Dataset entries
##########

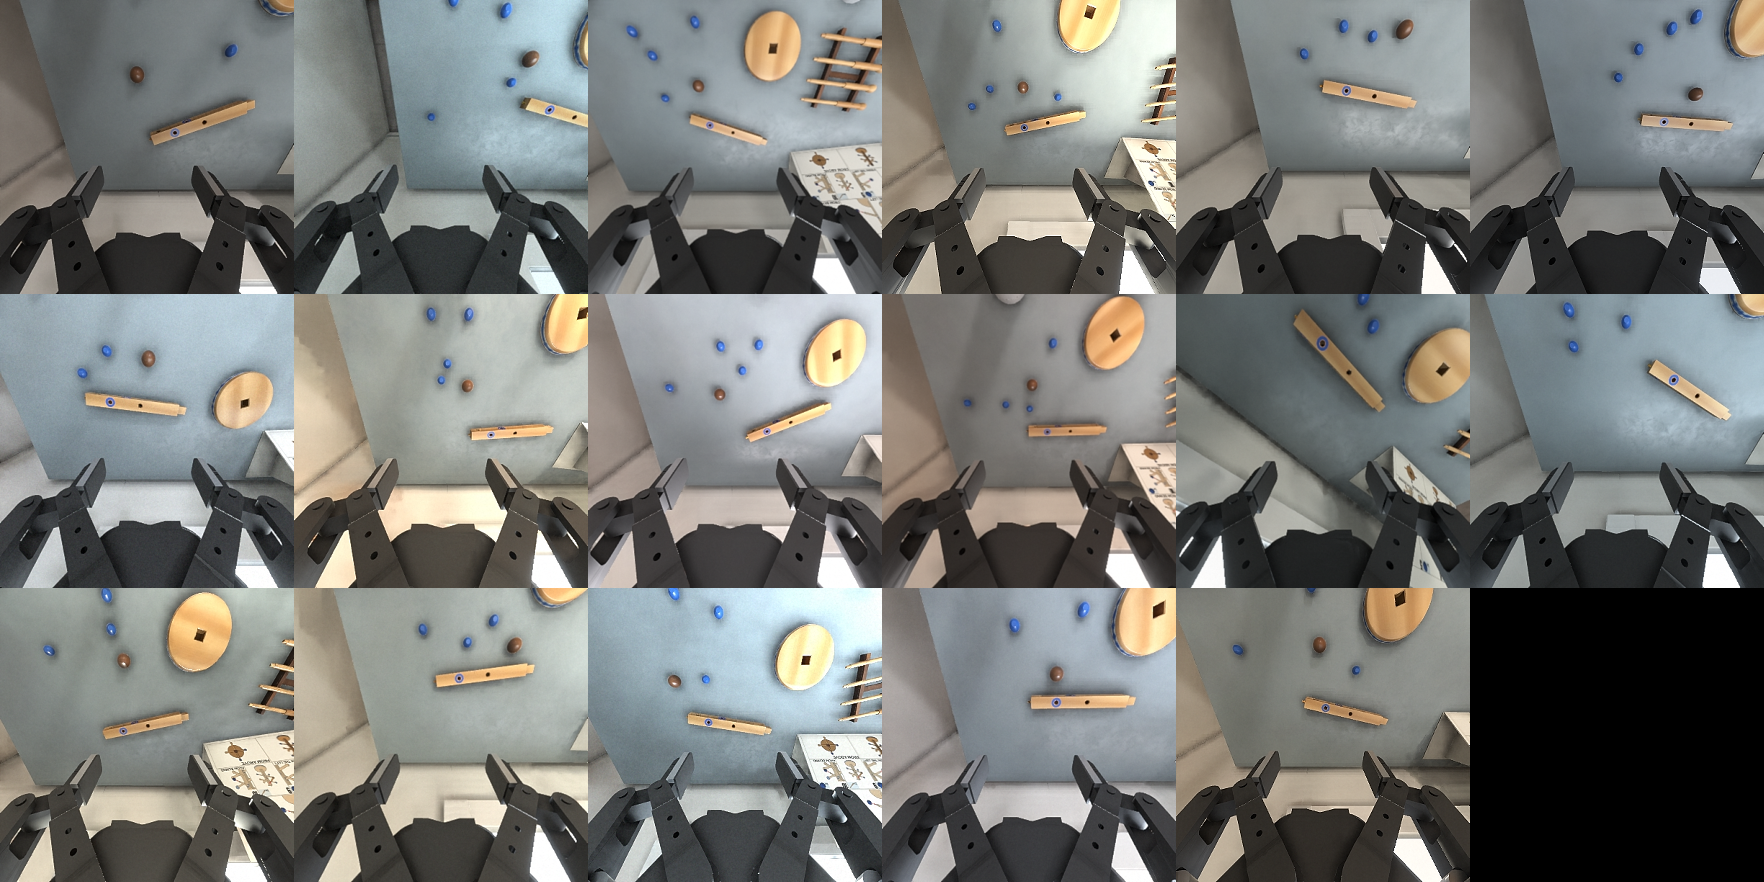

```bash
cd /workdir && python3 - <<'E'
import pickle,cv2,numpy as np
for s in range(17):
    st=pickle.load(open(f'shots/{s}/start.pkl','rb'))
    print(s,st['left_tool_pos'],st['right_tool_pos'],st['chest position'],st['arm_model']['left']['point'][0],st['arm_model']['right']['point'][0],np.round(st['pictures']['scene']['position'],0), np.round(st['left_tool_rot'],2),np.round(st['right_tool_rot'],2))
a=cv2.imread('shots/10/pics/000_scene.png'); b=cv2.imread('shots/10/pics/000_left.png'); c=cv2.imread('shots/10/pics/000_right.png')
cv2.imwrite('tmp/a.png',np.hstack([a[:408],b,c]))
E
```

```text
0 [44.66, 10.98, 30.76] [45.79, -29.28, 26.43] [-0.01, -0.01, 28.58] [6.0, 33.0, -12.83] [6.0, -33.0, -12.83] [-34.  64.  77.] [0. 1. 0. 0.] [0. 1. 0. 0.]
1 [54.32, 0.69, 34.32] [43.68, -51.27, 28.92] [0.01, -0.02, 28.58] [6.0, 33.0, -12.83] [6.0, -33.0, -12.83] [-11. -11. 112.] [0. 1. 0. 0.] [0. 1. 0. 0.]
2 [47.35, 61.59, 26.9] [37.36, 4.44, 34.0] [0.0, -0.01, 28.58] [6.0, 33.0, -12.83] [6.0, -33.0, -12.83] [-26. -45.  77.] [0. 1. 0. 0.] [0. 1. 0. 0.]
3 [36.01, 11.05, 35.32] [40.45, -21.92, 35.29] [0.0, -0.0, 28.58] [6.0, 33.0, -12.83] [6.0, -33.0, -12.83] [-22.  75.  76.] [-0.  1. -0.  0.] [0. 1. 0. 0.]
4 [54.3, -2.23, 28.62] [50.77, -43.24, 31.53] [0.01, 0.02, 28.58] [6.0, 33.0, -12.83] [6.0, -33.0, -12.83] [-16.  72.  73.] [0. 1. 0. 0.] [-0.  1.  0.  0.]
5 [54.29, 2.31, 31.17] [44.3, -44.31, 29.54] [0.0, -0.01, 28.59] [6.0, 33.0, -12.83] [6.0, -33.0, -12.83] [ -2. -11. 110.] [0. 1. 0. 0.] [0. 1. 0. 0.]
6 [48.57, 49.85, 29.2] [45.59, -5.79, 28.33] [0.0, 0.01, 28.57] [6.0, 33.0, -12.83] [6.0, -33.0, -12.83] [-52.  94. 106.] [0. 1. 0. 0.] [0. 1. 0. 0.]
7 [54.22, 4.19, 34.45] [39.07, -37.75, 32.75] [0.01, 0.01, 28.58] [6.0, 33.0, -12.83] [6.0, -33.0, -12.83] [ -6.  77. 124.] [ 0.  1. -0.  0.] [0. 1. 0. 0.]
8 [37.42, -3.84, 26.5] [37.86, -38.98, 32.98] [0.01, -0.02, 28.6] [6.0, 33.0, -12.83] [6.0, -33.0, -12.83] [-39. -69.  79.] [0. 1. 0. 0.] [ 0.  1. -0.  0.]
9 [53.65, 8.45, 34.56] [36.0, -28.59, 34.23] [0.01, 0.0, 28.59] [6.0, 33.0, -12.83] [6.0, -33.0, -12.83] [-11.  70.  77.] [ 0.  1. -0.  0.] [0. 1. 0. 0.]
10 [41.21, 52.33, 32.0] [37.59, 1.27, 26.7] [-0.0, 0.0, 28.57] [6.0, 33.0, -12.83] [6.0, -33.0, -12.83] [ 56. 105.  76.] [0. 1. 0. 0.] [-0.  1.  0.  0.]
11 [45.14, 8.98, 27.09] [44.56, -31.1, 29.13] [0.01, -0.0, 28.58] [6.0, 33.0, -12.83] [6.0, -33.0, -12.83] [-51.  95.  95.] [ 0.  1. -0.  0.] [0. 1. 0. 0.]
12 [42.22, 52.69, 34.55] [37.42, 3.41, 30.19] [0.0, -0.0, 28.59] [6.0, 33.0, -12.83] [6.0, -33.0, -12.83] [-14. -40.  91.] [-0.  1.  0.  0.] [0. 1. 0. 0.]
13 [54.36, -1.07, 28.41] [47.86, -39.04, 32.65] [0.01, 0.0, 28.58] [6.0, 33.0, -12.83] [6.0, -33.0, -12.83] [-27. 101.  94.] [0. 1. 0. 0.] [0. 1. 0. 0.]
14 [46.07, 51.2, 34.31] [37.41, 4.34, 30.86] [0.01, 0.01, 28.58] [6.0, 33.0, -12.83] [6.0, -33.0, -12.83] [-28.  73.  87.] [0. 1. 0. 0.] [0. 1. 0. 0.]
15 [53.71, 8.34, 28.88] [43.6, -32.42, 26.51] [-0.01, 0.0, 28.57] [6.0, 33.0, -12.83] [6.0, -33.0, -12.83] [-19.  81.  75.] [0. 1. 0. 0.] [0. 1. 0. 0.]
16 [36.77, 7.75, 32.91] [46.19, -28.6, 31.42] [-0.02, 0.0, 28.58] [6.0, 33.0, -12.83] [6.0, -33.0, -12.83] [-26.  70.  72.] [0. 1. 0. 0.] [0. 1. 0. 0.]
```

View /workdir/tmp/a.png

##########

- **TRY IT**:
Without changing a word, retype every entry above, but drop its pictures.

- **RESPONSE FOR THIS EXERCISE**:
```bash
cd /workdir && python3 - <<'E'
import pickle,cv2,numpy as np
for s in range(17):
    st=pickle.load(open(f'shots/{s}/start.pkl','rb'))
    print(s,st['left_tool_pos'],st['right_tool_pos'],st['chest position'],st['arm_model']['left']['point'][0],st['arm_model']['right']['point'][0],np.round(st['pictures']['scene']['position'],0), np.round(st['left_tool_rot'],2),np.round(st['right_tool_rot'],2))
a=cv2.imread('shots/10/pics/000_scene.png'); b=cv2.imread('shots/10/pics/000_left.png'); c=cv2.imread('shots/10/pics/000_right.png')
cv2.imwrite('tmp/a.png',np.hstack([a[:408],b,c]))
E
```

```text
0 [44.66, 10.98, 30.76] [45.79, -29.28, 26.43] [-0.01, -0.01, 28.58] [6.0, 33.0, -12.83] [6.0, -33.0, -12.83] [-34.  64.  77.] [0. 1. 0. 0.] [0. 1. 0. 0.]
1 [54.32, 0.69, 34.32] [43.68, -51.27, 28.92] [0.01, -0.02, 28.58] [6.0, 33.0, -12.83] [6.0, -33.0, -12.83] [-11. -11. 112.] [0. 1. 0. 0.] [0. 1. 0. 0.]
2 [47.35, 61.59, 26.9] [37.36, 4.44, 34.0] [0.0, -0.01, 28.58] [6.0, 33.0, -12.83] [6.0, -33.0, -12.83] [-26. -45.  77.] [0. 1. 0. 0.] [0. 1. 0. 0.]
3 [36.01, 11.05, 35.32] [40.45, -21.92, 35.29] [0.0, -0.0, 28.58] [6.0, 33.0, -12.83] [6.0, -33.0, -12.83] [-22.  75.  76.] [-0.  1. -0.  0.] [0. 1. 0. 0.]
4 [54.3, -2.23, 28.62] [50.77, -43.24, 31.53] [0.01, 0.02, 28.58] [6.0, 33.0, -12.83] [6.0, -33.0, -12.83] [-16.  72.  73.] [0. 1. 0. 0.] [-0.  1.  0.  0.]
5 [54.29, 2.31, 31.17] [44.3, -44.31, 29.54] [0.0, -0.01, 28.59] [6.0, 33.0, -12.83] [6.0, -33.0, -12.83] [ -2. -11. 110.] [0. 1. 0. 0.] [0. 1. 0. 0.]
6 [48.57, 49.85, 29.2] [45.59, -5.79, 28.33] [0.0, 0.01, 28.57] [6.0, 33.0, -12.83] [6.0, -33.0, -12.83] [-52.  94. 106.] [0. 1. 0. 0.] [0. 1. 0. 0.]
7 [54.22, 4.19, 34.45] [39.07, -37.75, 32.75] [0.01, 0.01, 28.58] [6.0, 33.0, -12.83] [6.0, -33.0, -12.83] [ -6.  77. 124.] [ 0.  1. -0.  0.] [0. 1. 0. 0.]
8 [37.42, -3.84, 26.5] [37.86, -38.98, 32.98] [0.01, -0.02, 28.6] [6.0, 33.0, -12.83] [6.0, -33.0, -12.83] [-39. -69.  79.] [0. 1. 0. 0.] [ 0.  1. -0.  0.]
9 [53.65, 8.45, 34.56] [36.0, -28.59, 34.23] [0.01, 0.0, 28.59] [6.0, 33.0, -12.83] [6.0, -33.0, -12.83] [-11.  70.  77.] [ 0.  1. -0.  0.] [0. 1. 0. 0.]
10 [41.21, 52.33, 32.0] [37.59, 1.27, 26.7] [-0.0, 0.0, 28.57] [6.0, 33.0, -12.83] [6.0, -33.0, -12.83] [ 56. 105.  76.] [0. 1. 0. 0.] [-0.  1.  0.  0.]
11 [45.14, 8.98, 27.09] [44.56, -31.1, 29.13] [0.01, -0.0, 28.58] [6.0, 33.0, -12.83] [6.0, -33.0, -12.83] [-51.  95.  95.] [ 0.  1. -0.  0.] [0. 1. 0. 0.]
12 [42.22, 52.69, 34.55] [37.42, 3.41, 30.19] [0.0, -0.0, 28.59] [6.0, 33.0, -12.83] [6.0, -33.0, -12.83] [-14. -40.  91.] [-0.  1.  0.  0.] [0. 1. 0. 0.]
13 [54.36, -1.07, 28.41] [47.86, -39.04, 32.65] [0.01, 0.0, 28.58] [6.0, 33.0, -12.83] [6.0, -33.0, -12.83] [-27. 101.  94.] [0. 1. 0. 0.] [0. 1. 0. 0.]
14 [46.07, 51.2, 34.31] [37.41, 4.34, 30.86] [0.01, 0.01, 28.58] [6.0, 33.0, -12.83] [6.0, -33.0, -12.83] [-28.  73.  87.] [0. 1. 0. 0.] [0. 1. 0. 0.]
15 [53.71, 8.34, 28.88] [43.6, -32.42, 26.51] [-0.01, 0.0, 28.57] [6.0, 33.0, -12.83] [6.0, -33.0, -12.83] [-19.  81.  75.] [0. 1. 0. 0.] [0. 1. 0. 0.]
16 [36.77, 7.75, 32.91] [46.19, -28.6, 31.42] [-0.02, 0.0, 28.58] [6.0, 33.0, -12.83] [6.0, -33.0, -12.83] [-26.  70.  72.] [0. 1. 0. 0.] [0. 1. 0. 0.]
```

View /workdir/tmp/a.png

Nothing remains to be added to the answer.